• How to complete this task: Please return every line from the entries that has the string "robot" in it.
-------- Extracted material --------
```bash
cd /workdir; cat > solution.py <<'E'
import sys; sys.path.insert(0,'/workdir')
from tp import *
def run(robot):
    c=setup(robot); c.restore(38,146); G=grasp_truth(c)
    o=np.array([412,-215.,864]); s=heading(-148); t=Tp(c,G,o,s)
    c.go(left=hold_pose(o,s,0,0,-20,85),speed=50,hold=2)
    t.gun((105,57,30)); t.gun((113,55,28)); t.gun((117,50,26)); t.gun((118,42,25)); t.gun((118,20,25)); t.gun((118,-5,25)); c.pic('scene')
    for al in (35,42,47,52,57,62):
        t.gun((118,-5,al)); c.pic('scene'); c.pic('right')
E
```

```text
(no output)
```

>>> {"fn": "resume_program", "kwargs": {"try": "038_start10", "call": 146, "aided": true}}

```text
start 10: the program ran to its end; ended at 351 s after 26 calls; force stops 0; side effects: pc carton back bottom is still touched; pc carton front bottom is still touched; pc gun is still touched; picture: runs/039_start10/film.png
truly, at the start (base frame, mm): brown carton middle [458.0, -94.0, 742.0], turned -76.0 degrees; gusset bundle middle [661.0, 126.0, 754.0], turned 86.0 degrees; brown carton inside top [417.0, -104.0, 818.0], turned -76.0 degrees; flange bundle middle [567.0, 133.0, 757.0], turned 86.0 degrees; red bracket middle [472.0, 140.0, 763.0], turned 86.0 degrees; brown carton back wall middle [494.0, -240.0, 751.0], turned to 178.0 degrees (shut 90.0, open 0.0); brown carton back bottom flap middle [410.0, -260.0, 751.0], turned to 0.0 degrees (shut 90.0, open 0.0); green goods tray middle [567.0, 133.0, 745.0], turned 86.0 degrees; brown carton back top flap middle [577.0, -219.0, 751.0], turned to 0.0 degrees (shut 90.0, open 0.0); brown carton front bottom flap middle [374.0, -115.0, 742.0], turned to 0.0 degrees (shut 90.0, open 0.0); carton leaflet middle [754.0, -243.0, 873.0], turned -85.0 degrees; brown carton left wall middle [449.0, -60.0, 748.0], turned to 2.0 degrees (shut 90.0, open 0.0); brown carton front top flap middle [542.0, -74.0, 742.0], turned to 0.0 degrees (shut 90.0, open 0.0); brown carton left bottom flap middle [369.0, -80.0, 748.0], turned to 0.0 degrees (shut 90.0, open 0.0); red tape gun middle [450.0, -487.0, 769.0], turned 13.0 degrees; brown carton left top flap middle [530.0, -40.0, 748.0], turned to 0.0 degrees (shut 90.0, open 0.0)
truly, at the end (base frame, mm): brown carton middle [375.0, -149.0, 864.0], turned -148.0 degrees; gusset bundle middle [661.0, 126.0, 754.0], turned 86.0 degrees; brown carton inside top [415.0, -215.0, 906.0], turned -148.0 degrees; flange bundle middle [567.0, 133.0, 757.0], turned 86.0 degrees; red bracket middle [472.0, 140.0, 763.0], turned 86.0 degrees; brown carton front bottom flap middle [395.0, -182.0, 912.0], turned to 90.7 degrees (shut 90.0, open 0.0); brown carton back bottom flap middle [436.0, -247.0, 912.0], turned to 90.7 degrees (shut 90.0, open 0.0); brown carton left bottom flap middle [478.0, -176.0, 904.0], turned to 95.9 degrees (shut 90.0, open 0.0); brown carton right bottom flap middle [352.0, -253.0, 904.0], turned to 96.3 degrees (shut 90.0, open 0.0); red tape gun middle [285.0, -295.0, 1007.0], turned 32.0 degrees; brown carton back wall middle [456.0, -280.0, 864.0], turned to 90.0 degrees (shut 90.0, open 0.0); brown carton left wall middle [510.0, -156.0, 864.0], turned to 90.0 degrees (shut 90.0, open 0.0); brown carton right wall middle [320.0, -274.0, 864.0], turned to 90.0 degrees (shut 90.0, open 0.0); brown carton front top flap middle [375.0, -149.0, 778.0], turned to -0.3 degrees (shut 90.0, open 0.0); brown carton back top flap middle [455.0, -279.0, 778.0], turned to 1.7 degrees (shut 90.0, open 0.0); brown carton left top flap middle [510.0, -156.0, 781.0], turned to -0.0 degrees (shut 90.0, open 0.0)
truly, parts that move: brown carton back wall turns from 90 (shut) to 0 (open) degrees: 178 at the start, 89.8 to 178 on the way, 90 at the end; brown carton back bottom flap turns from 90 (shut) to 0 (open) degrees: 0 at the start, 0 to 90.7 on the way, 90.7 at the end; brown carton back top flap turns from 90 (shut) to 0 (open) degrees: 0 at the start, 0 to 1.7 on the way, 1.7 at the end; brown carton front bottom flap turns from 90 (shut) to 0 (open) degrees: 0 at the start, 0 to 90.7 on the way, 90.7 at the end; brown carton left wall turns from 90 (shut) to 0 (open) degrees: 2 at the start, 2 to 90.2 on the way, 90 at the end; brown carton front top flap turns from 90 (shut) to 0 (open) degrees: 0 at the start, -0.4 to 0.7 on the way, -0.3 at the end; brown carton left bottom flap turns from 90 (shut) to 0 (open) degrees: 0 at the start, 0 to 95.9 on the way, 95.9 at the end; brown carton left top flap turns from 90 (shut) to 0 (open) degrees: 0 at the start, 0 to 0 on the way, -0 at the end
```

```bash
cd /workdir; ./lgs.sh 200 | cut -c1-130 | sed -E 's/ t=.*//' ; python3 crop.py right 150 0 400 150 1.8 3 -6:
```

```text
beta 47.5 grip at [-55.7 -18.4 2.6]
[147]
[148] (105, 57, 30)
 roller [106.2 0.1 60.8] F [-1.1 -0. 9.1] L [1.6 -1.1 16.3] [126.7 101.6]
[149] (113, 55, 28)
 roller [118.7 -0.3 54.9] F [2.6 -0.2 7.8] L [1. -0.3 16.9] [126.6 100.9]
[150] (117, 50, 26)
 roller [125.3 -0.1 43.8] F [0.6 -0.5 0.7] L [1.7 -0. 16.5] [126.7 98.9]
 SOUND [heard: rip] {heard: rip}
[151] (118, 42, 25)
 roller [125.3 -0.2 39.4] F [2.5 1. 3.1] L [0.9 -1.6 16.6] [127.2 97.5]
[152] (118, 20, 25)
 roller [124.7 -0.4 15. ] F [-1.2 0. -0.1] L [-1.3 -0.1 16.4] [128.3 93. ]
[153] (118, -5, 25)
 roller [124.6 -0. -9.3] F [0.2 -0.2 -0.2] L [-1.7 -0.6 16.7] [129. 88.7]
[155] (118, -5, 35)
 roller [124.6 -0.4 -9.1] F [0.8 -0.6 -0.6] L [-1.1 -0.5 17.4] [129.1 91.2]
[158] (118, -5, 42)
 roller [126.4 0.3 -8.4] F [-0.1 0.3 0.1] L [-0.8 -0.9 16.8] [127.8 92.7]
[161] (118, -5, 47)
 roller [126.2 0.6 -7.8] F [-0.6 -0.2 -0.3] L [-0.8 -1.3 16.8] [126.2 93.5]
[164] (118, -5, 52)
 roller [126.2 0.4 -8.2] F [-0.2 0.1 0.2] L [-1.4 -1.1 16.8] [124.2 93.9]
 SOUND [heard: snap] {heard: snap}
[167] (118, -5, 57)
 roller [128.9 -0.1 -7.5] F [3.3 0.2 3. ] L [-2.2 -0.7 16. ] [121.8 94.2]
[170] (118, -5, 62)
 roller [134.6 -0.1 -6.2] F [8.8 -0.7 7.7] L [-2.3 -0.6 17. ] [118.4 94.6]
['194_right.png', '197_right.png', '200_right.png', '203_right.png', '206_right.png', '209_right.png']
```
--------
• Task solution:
def run(robot):
    c=setup(robot); c.restore(38,146); G=grasp_truth(c)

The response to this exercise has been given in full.